The premiums charged from senior citizens on their health insurance policies are not low (see table). But what also worries senior citizens is the rate at which their insurers might hike the premiums at the time of renewal. Many of them worry that their premiums could rise to such unaffordable levels that they could be forced into abandoning their policies, just when they need them the most.
How much is the premium? As the numbers in the table tell us, the premiums can range from about 2.5 per cent of sum insured at age 60, to about 9 per cent of the sum insured by age 80 (without tax). According to Amit Chhabra, head-health business, Policybazaar, “In most cases, the premium for senior citizens should not exceed 10 per cent of the sum insured.”
There is considerable variation in premium rates among insurers. “For a Rs 10 lakh cover for someone aged 75, the lowest-cost policy costs about Rs 27,000 and the most expensive one costs around Rs 99,000,” says Kapil Mehta, co-founder and managing director, Secure Now Insurance Broker.
Policy premiums depend on several factors. “You have to see whether the policy comes with compromises or without, like co-payment, sub-limits, etc,” says S Prakash, managing director (MD), Star Health and Allied Insurance. Policies with fewer compromises cost more. Policies with a longer waiting period for pre-existing diseases, more exclusions, etc. cost less.
Pricing can be higher if a senior citizen has a pre-existing condition. “If you buy at 75 and have severe diabetes, the insurer could apply a 100-150 per cent loading on its base rate,” says Mehta.
At what rate should prices be revised? Revisions in health insurance premiums depend on medical inflation, insurer’s claims experience, etc. But what is a reasonable rate of increase a senior citizen should be prepared to tolerate? “Expect a hike of 15 per cent at the end of three years,” says Prakash. The table along with this story also shows that entry premiums (these are not renewal premiums) rise at 4-5 per cent annually between age 60 and 80.
Insurance is a tightly regulated industry where insurers can’t revise premiums at will. “The insurer has to first convince the regulator it is incurring a loss. Only when the loss ratio rises beyond a cut-off point is a company allowed to represent to the regulator for a revision,” says Prakash.

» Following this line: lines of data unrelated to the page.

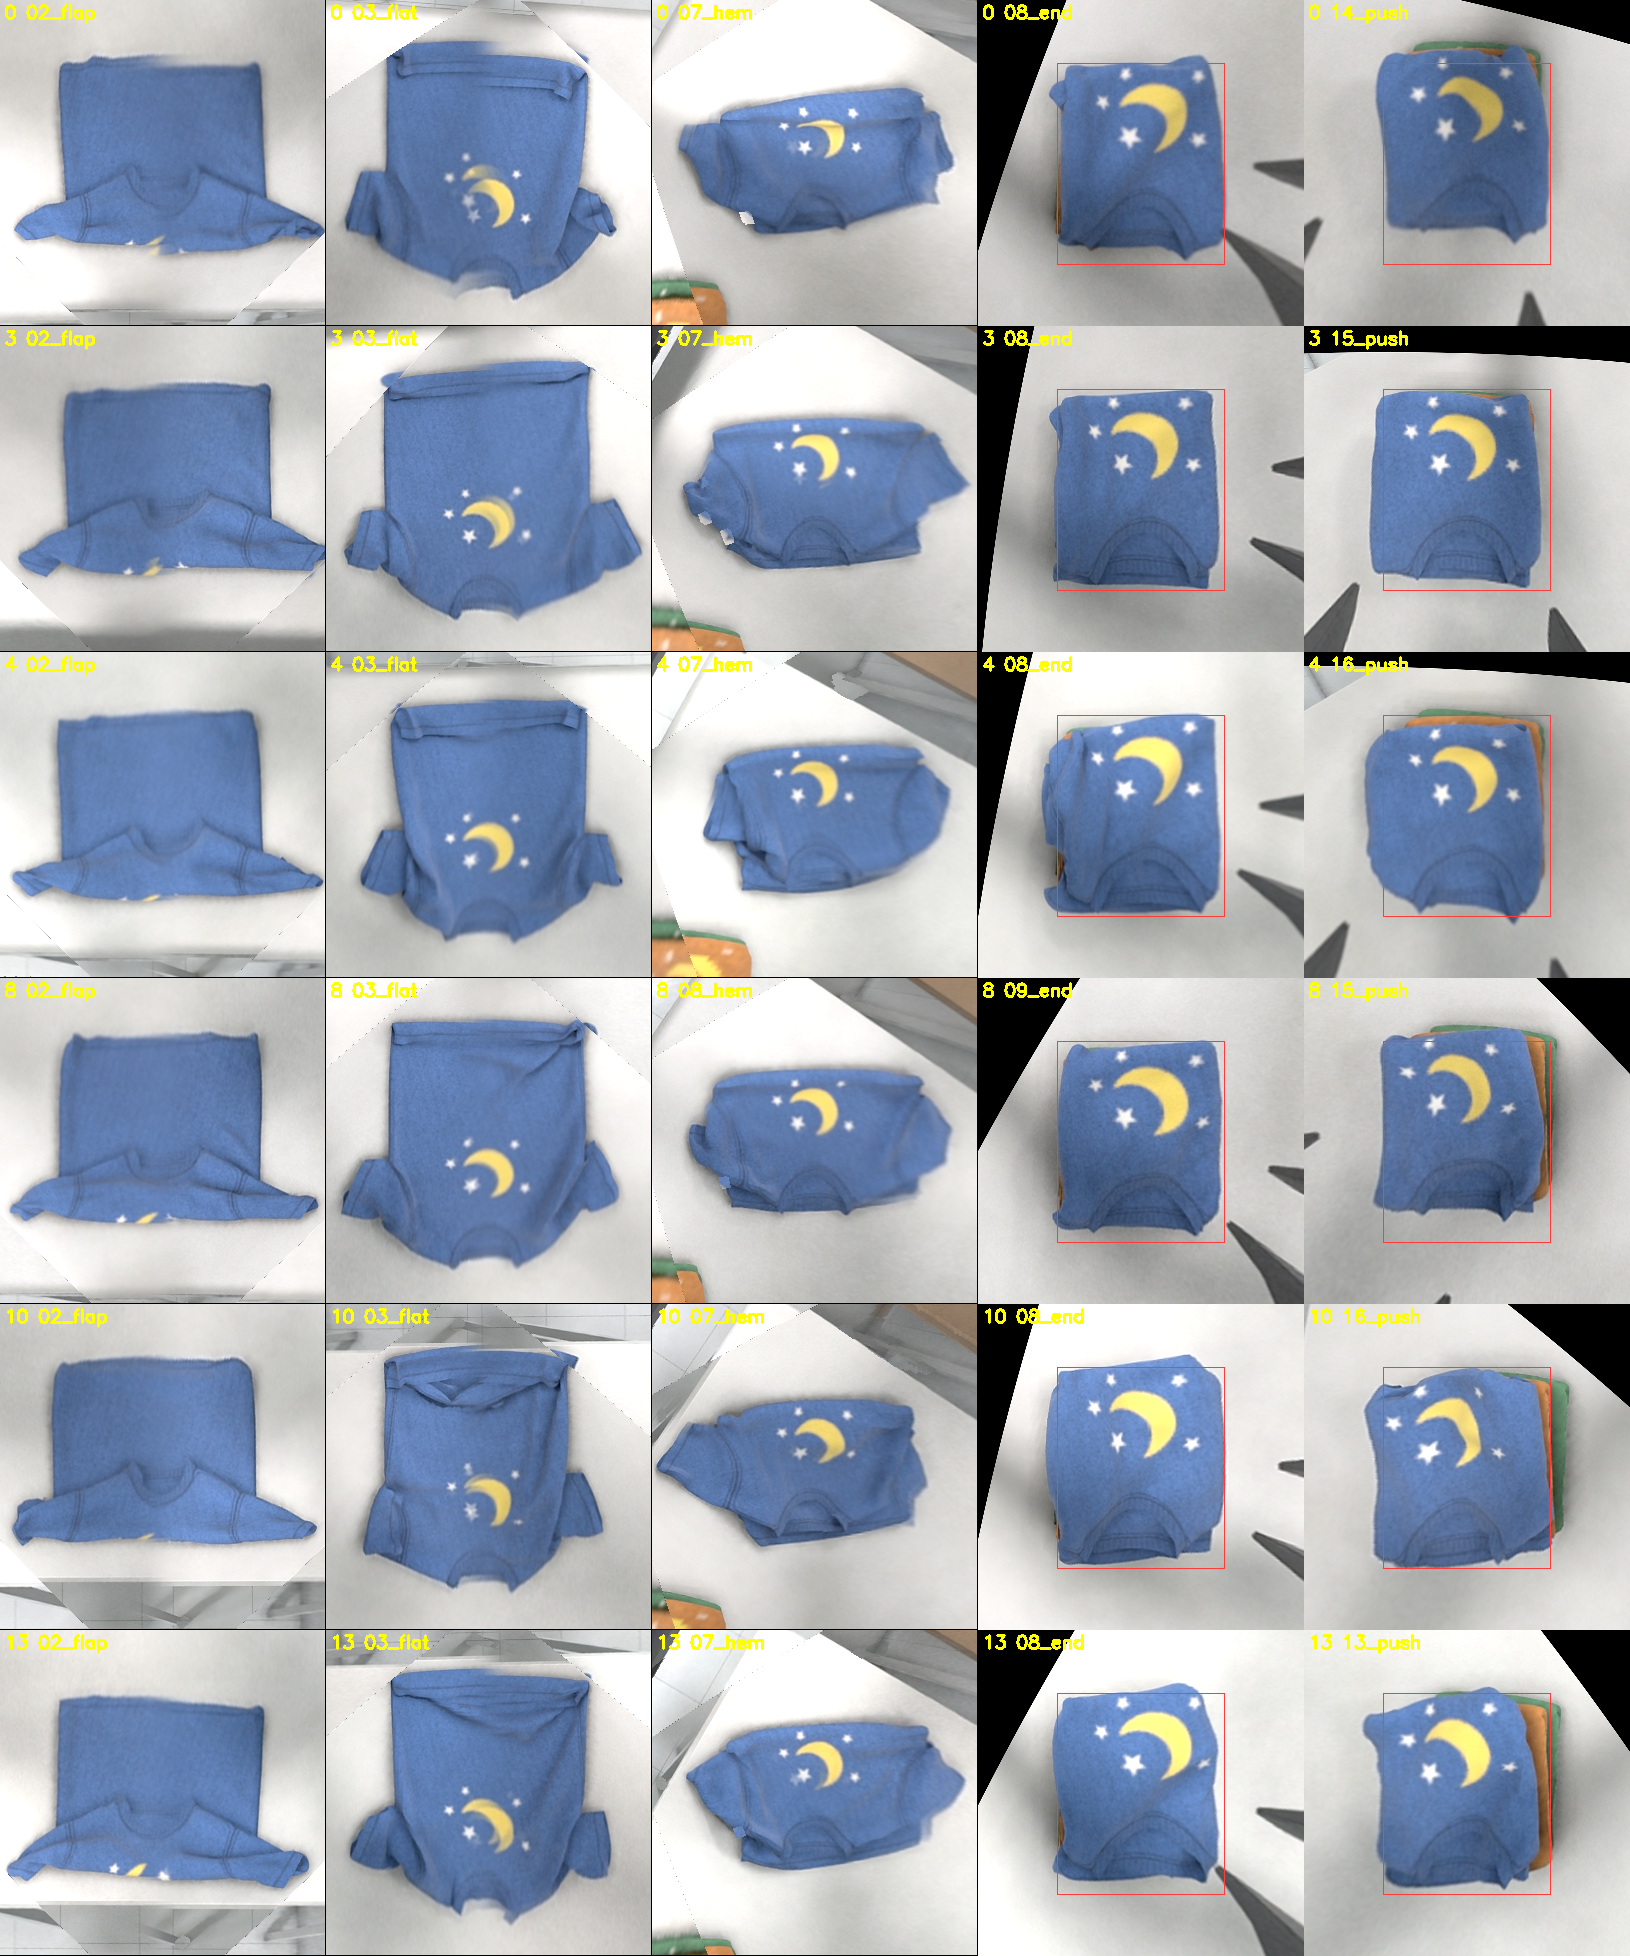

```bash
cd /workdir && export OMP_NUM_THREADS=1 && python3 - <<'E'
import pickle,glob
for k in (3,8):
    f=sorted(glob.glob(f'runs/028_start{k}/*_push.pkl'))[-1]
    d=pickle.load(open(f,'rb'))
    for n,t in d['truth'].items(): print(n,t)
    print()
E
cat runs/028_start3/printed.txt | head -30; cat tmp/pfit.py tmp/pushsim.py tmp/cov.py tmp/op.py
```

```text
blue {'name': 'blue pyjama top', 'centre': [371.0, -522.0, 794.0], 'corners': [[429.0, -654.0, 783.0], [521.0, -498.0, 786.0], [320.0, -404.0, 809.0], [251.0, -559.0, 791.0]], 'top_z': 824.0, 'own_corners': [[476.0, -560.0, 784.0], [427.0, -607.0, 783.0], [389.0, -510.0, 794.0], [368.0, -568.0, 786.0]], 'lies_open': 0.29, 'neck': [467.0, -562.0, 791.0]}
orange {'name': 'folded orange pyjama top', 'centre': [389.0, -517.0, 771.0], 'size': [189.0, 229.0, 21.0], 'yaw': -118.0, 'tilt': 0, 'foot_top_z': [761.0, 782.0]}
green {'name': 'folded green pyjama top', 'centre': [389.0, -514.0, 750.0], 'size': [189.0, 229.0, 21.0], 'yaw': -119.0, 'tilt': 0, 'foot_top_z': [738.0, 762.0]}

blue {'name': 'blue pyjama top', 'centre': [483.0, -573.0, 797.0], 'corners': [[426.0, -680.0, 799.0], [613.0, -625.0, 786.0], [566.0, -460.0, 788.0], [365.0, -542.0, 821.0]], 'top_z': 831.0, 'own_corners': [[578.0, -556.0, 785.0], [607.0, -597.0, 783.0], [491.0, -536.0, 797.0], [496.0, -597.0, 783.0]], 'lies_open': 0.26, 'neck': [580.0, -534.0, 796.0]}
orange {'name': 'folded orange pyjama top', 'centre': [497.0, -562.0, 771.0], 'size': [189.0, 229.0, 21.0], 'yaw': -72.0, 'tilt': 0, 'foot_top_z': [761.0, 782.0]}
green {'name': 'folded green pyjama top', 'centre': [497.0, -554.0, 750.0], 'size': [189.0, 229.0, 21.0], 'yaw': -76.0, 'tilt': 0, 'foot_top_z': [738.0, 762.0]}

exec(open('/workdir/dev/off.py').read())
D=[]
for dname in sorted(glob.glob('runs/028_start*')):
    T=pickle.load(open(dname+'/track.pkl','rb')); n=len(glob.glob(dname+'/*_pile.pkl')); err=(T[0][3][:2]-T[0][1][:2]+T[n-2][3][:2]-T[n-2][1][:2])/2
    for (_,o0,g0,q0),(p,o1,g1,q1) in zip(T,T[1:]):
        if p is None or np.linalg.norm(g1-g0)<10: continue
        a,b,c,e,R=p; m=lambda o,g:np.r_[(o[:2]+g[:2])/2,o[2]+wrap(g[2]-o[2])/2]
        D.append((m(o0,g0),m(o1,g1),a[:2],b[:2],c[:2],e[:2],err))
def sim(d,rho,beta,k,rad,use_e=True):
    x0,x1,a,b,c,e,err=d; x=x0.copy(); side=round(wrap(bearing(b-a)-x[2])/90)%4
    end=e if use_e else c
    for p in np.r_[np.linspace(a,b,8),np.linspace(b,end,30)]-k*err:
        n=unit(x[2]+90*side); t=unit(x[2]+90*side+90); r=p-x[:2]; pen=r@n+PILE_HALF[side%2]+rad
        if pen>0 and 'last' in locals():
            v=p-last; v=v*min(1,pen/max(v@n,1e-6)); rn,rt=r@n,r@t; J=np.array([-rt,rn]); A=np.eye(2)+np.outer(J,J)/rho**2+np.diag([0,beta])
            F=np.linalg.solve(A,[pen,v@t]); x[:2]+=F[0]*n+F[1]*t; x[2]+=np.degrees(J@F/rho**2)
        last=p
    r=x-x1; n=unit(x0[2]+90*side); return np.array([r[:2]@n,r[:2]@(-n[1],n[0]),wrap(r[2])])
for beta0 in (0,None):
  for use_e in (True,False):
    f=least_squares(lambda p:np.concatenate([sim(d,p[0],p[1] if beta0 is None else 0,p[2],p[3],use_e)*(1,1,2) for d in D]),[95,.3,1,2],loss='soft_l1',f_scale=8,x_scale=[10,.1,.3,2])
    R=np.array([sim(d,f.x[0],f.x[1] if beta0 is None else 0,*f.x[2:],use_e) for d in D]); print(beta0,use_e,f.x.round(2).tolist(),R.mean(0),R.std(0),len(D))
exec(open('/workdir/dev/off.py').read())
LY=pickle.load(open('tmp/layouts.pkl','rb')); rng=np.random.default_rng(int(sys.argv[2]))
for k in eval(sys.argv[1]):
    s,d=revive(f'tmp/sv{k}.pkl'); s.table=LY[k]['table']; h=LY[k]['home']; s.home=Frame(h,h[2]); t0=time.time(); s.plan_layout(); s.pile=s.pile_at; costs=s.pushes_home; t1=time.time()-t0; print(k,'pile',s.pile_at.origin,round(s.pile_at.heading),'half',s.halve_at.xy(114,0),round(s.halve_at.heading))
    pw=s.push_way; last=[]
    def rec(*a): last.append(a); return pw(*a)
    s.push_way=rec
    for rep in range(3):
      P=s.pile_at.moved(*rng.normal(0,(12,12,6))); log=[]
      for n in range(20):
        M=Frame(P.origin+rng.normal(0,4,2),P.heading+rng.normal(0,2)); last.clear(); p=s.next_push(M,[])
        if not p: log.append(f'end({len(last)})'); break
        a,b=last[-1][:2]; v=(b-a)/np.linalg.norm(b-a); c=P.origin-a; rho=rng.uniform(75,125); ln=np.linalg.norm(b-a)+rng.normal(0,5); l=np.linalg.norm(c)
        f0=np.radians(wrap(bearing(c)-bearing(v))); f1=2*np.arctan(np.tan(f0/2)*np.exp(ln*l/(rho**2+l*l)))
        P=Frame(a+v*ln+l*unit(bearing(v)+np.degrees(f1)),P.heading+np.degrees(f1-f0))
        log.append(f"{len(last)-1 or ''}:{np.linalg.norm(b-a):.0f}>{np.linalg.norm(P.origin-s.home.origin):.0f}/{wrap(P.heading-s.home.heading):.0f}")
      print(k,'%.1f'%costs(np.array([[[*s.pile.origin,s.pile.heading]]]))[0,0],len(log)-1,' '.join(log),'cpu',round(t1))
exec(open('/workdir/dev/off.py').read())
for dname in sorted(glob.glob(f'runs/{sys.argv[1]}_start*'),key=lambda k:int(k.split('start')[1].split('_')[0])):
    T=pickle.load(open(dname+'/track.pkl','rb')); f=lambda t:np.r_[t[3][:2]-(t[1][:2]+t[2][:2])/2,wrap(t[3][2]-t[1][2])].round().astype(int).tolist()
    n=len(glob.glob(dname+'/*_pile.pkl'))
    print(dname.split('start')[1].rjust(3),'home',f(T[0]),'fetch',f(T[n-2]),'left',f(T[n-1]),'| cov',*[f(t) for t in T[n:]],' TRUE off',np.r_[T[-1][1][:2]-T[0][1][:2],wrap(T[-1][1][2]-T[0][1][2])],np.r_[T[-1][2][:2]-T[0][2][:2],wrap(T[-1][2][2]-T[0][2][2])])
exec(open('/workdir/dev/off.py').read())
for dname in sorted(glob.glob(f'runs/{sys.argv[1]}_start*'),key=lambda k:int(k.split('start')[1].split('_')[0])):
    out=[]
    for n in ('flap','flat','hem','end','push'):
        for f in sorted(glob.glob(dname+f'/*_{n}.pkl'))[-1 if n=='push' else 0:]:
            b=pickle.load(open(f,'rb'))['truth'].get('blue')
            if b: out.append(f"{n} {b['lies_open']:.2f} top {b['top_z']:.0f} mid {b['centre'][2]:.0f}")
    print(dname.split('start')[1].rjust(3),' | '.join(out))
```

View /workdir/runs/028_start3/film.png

In a few scenarios, however, insurance buyers could face a steep premium revision. “In group policies, like those issued by banks, the hike in premium can at times be steep,” says Chhabra. Another scenario, he adds, could be when the insurer re-files its products. “Companies are allowed to revise their premiums if they are much lower than that of their peers,” adds Chhabra. When an insurer shuts down a product and transfers customers to a new product, in that case, too, the change in premium can be high.
One factor that affects the pace at which a company revises its premiums is the number of customers it has. “Insurance is a game of large numbers. Larger players can manage their losses better and can offer a cover without much revision in premiums,” says Prakash. He adds that Star Health has not revised the premium on its policies for senior citizens offering a cover of Rs 1-5 lakh for the past 14 years.
What can you do? If you are in a policy that you think is more expensive than the rest of the market, you have the option to port. But isn’t porting a near impossibility for senior citizens? “No, it not so these days. Recently we ported a 90-year-old from a policy that had sub-limits to a policy offering more comprehensive coverage,” says Chhabra. If the senior citizen has a major ailment, then porting becomes difficult.
Senior citizens can also reduce their policy premiums by opting for co-payment and deductible (where the insured has to bear the first lakh or more himself), though these options are not advisable. “Make sure the policy provides coverage for the broadest range of ailments with limited exclusions,” says Prasun Sikdar managing director and chief executive officer, ManipalCigna Health Insurance. Also, buy a retail policy, which is more tightly regulated, instead of depending on a group policy.
“Buy a health policy at a young age, especially when you are healthy,” says Sikdar. This will help avoid the issue of loading for pre-existing diseases.
Finally, do not depend on insurance alone. “Start creating a health insurance corpus as well from a young age so that you are not dependent on your policy alone,” says Mahavir Chopra, founder, Beshak.org.